The cafe also had a Post-It board. Written in a mixture of Ukrainian, Russian and English, this is fifty per cent standard messages – ‘I love Kharkiv’, ‘The best café in town’, ‘Coffee and croissant, please’ – and fifty per cent ubiquitous Ukrainian defiance: ‘Glory to Ukraine’, ‘Crimea is Ukraine’, ‘Together we will win’, ‘They don’t want to create their own happiness, they want to debilitate us.’ ‘Mariupol is Ukraine – we will win!’

Around the town there are landmarks, of the traditional kind and the war kind.

This set of buildings is just offices, but it’s impressive in its multiplicity.

The statues are cocooned, waiting for a better time. Ukraine’s national poet, Taras Shevchenko, is under there.

These are in a children’s playground next to the Slovo (‘Word’) Building, where writers and artists were allocated accommodation in the Soviet 1920s and 30s.

The fox is clearly from fairy tales, but the woman with watermelons baffled even Sashko. Maybe she’s associated with Kherson oblast, as watermelons are grown there.

Slovo itself suffered minor damage from shelling. And the original inhabitants were all arrested en masse under Stalin in the late 1930s, and then deported or killed. This was so comprehensive that they are now known collectively as the Executed Renaissance.

Kharkiv was a good place to set the reality of the bombardment across Ukraine in context, as its level of attrition sits between that of occupied cities and those largely unaffected. Reports about the ‘total destruction’ of Mariupol, and now the cities in the east that are the subject of protracted pitched battles, are absolutely true, but media coverage of cities that are affected but not destroyed is misleading. As Zaporizhzhia is so close to the front line and has been shelled, I expected to learn that it had been hit more than twice.
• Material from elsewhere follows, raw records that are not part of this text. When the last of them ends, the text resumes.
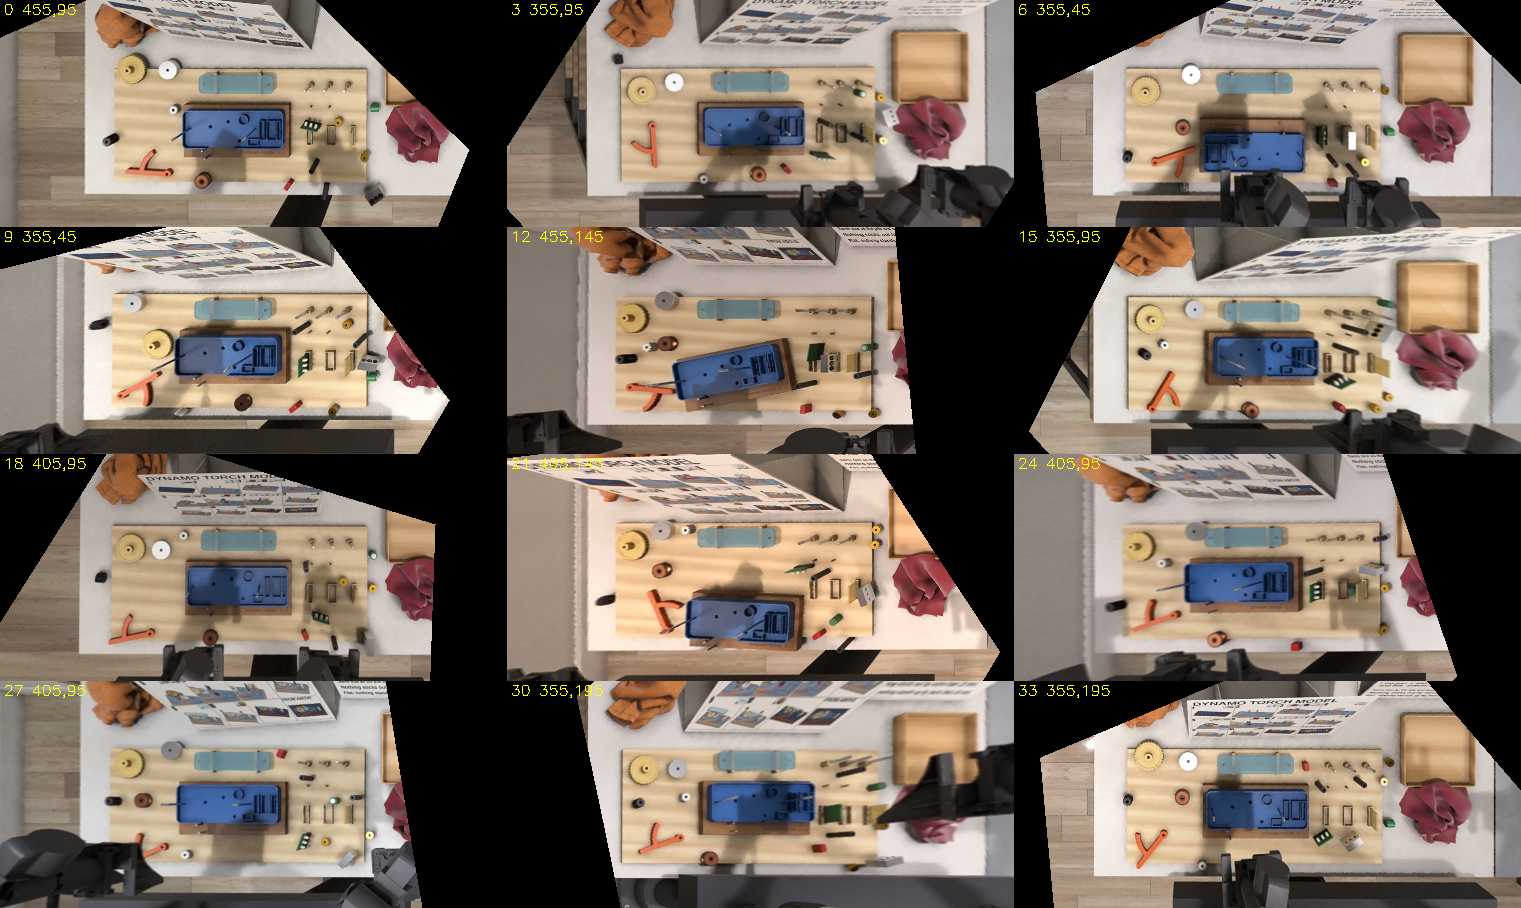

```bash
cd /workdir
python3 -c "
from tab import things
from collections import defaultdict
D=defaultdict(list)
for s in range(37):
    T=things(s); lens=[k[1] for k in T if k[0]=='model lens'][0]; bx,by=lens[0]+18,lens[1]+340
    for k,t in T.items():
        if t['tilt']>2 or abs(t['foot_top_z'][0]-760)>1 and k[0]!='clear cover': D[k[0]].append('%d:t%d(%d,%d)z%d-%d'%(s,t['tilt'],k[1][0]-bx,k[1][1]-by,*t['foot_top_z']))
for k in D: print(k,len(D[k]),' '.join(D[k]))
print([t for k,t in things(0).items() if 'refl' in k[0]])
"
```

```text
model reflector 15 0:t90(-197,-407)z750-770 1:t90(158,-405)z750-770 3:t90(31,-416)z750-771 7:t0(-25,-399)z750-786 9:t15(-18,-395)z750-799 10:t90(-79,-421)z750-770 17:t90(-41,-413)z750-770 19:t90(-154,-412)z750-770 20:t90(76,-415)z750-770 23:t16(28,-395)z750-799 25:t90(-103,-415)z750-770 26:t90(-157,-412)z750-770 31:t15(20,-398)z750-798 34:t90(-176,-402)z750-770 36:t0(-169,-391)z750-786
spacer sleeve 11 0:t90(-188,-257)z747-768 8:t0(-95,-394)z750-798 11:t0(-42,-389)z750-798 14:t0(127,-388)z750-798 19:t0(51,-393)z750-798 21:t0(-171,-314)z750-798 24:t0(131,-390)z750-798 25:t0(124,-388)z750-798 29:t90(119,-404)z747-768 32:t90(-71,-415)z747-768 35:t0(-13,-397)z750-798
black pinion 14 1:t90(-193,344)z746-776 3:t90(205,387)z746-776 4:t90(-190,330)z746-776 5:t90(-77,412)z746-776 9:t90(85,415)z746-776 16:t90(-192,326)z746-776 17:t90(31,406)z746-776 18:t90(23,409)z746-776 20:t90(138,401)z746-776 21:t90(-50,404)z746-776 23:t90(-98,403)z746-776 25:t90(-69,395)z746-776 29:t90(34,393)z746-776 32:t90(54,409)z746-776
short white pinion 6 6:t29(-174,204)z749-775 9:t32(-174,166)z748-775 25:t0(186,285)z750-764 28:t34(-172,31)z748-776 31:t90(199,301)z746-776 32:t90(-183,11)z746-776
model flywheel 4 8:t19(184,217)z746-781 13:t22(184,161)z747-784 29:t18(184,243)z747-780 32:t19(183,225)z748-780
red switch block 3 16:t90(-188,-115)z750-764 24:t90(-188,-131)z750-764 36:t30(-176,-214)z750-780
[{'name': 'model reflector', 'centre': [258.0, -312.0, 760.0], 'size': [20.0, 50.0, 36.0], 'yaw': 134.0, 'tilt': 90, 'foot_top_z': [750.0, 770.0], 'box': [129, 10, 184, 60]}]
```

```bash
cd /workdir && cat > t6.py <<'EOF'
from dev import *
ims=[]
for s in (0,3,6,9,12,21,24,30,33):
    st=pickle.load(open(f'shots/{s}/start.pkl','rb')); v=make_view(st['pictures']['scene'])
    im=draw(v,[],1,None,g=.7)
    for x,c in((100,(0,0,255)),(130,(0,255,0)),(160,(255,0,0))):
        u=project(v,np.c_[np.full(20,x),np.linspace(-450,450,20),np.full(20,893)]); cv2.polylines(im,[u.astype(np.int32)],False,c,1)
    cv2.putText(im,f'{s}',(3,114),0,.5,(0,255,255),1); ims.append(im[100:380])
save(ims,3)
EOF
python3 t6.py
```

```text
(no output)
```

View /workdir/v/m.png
And in central Kharkiv I expected to see damage at every turn, even though the city was whole and functioning.

In fact, I saw far more bank branches than I did directly shelled buildings, but no traveller is going to write about that, paid journalist or not. It just wouldn’t interest anyone. So people looking in from outside are always going to get a distorted picture of the primacy of physical damage over psychological damage. Not many residents of Kharkiv have been killed, but they have to walk amid the wailing sirens on streets flanked by blank beige.